To this day, you’ll find more oxblood lilies in the Germanic heritage areas of Central Texas than any other part of the state.
These members of the amaryllis family need winter sunshine, an extended dry period during the summer, and a soaking rain in August or September. They will grow in sand, silt, or clay and will grow in a flower bed, in groundcover, in the lawn, or in a pasture. In Garden Bulbs for the South, Scott Ogden says, “No other Southern bulb can match the fierce vigor, tenacity, and adaptability of the oxblood lily.” And though the striking blooms only last a week or two, the bulbs will outlive you, producing more and more blooms each year without ever needing to be divided, irrigated, sprayed, or fertilized.

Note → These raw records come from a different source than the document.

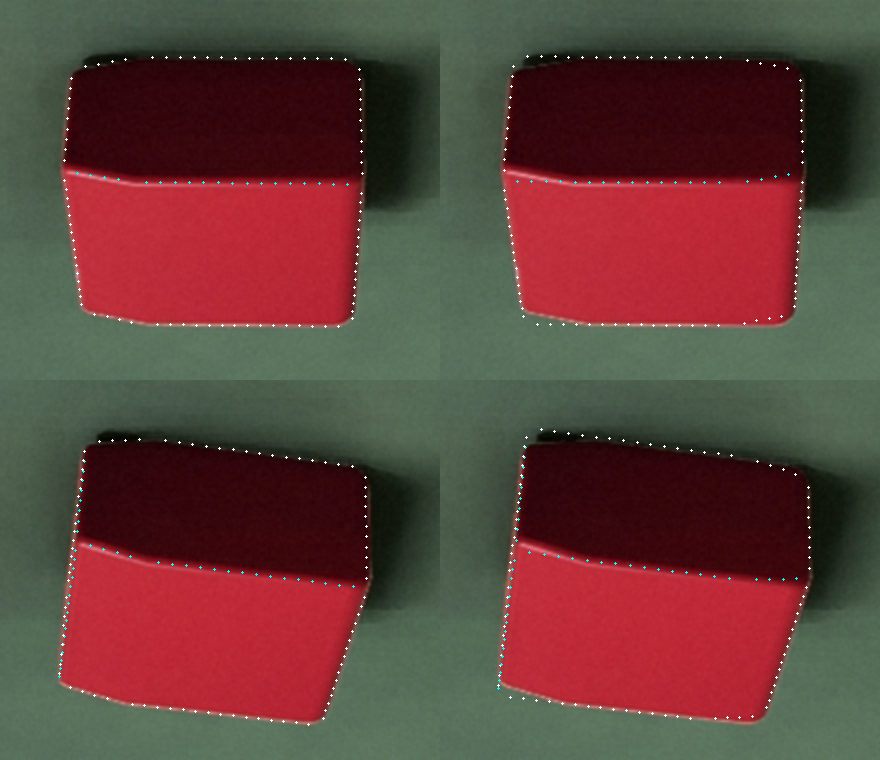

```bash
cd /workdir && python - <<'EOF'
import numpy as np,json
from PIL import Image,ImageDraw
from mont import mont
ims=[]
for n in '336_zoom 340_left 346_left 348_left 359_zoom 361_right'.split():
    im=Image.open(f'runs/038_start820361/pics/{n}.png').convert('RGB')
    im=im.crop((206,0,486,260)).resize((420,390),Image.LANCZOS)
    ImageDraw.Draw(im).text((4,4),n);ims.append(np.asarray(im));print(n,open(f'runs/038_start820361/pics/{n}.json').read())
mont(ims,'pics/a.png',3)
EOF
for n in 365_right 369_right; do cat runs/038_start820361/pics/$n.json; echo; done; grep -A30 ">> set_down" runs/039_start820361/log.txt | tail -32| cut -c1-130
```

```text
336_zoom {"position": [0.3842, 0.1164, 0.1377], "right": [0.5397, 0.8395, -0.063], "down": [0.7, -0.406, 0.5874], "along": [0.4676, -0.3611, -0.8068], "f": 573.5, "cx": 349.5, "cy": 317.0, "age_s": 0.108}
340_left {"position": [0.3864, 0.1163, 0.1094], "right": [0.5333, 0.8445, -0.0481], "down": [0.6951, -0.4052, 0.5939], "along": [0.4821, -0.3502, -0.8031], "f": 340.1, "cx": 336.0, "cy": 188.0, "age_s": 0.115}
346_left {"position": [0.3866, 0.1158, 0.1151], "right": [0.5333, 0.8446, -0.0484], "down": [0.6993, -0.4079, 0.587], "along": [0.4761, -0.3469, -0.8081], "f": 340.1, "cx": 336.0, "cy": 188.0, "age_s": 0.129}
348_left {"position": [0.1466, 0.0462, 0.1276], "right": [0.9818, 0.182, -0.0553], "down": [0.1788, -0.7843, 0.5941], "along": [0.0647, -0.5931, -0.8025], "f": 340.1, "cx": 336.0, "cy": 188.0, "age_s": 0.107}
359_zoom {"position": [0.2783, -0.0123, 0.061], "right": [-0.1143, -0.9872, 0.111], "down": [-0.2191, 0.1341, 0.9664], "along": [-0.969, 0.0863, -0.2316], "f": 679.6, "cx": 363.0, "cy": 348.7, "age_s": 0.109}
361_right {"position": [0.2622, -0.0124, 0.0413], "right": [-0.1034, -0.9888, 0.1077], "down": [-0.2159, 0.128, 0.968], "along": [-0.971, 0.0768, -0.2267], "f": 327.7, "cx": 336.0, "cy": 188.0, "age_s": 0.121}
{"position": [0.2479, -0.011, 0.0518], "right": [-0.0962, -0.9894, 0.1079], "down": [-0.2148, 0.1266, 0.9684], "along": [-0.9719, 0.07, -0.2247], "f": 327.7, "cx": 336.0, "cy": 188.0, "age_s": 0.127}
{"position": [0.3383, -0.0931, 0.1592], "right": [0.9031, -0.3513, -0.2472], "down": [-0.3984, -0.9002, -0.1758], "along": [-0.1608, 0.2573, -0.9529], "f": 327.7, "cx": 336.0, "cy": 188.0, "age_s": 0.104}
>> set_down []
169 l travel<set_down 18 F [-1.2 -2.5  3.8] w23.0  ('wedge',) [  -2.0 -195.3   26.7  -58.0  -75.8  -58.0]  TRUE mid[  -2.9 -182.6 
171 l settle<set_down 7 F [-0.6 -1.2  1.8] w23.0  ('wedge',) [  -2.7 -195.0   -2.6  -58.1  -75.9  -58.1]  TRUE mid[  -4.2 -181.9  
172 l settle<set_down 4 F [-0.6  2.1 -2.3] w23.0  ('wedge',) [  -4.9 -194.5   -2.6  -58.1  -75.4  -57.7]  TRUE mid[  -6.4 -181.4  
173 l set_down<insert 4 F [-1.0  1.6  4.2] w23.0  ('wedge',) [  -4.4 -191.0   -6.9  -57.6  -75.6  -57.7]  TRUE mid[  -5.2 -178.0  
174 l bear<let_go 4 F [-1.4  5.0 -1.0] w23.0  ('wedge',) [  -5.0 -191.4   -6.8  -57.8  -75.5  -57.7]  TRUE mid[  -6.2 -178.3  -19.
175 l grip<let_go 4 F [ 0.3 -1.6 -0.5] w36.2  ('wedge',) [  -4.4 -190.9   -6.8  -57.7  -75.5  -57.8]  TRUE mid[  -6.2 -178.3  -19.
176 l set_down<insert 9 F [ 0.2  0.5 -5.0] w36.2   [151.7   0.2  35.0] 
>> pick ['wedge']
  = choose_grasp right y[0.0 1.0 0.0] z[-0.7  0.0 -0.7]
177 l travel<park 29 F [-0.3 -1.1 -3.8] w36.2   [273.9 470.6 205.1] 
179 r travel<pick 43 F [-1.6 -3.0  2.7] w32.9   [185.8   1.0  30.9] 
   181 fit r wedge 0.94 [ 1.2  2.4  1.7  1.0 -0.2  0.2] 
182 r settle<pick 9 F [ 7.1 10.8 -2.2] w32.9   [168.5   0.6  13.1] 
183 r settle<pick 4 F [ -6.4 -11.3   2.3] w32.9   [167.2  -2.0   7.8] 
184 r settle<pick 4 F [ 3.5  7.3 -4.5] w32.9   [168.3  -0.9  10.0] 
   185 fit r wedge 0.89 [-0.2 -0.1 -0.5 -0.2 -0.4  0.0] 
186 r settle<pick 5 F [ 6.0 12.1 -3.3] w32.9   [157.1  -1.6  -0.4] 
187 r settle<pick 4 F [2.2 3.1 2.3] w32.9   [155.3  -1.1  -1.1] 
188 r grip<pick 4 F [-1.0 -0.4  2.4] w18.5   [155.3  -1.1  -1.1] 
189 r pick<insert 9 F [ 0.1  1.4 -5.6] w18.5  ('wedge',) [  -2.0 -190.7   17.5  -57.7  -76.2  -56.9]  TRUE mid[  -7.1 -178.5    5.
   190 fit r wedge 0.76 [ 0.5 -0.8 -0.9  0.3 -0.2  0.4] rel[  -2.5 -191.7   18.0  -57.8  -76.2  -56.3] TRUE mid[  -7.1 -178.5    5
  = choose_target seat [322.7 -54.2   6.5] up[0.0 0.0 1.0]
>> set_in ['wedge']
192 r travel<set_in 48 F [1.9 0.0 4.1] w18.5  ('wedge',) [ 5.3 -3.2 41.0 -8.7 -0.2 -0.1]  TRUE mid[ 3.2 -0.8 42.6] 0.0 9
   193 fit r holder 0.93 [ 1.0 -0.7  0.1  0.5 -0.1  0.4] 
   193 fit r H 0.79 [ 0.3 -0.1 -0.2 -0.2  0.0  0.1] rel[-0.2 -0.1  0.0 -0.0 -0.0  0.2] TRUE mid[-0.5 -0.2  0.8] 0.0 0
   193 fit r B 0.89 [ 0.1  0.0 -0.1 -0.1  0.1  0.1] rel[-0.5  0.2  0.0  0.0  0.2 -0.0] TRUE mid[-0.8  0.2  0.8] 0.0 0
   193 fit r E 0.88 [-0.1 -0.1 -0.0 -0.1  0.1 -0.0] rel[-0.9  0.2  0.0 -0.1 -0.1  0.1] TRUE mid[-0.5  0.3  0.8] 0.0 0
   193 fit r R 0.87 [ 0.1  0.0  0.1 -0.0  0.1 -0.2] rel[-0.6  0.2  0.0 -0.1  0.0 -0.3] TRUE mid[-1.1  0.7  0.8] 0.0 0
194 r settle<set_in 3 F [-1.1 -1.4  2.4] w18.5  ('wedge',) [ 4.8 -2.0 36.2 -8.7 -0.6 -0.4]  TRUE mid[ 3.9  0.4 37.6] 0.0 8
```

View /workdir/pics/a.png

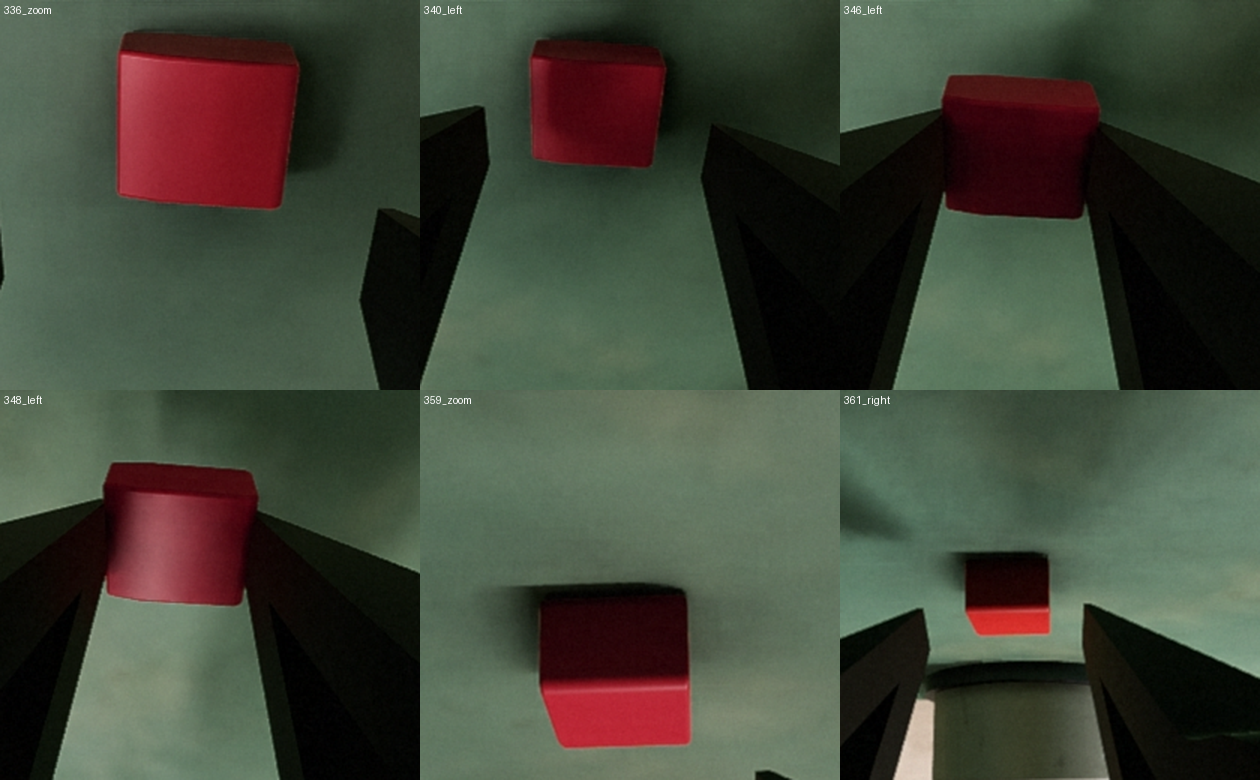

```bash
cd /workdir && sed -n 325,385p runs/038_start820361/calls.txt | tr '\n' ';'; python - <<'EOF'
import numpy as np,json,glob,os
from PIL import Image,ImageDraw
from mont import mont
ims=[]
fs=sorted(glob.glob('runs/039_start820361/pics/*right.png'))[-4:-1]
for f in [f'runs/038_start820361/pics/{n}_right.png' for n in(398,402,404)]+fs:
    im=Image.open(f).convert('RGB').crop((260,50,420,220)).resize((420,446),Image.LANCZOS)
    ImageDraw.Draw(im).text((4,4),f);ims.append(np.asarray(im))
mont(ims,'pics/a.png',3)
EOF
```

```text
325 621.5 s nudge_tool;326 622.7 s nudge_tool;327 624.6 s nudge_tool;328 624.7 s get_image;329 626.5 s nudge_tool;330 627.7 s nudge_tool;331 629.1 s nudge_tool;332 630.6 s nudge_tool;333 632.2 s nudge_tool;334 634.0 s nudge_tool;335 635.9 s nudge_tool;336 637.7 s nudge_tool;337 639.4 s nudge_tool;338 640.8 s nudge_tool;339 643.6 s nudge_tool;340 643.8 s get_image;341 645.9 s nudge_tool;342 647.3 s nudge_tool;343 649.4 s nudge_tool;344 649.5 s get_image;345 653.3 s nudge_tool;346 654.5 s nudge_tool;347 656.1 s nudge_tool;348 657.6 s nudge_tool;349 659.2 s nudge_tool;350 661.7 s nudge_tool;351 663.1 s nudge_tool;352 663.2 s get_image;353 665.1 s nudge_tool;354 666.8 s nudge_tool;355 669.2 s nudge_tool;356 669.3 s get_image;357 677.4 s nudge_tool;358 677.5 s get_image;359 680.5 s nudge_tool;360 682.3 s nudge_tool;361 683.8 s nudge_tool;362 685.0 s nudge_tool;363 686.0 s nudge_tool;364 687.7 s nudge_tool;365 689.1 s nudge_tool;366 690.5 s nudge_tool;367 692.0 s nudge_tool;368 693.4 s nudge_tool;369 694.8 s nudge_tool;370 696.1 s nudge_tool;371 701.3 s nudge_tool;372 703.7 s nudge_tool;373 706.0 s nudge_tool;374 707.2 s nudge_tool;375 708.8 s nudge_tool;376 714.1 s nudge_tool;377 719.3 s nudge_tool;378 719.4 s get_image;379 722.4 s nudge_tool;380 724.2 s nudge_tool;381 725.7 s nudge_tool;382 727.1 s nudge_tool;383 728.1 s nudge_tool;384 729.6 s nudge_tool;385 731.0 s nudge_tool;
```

If you don’t have a friend that will share, the Smith County Master Gardeners will have oxblood lilies at their award-winning annual Earth-Kind Bulbs to Blooms Conference and Sale to be held virtually again this year. The educational program will feature yours truly via video on the Earth-Kind bulbs in the sale.
The presentation on the heirloom, hardy, and hard-to-find bulbs will be posted on the Smith County Master Gardeners Association website, Facebook, and YouTube pages the week of Sept. 13.
The sale itself will be conducted online Sept. 27 with curbside pick-up at Pollard United Methodist Church in Tyler on Oct. 9.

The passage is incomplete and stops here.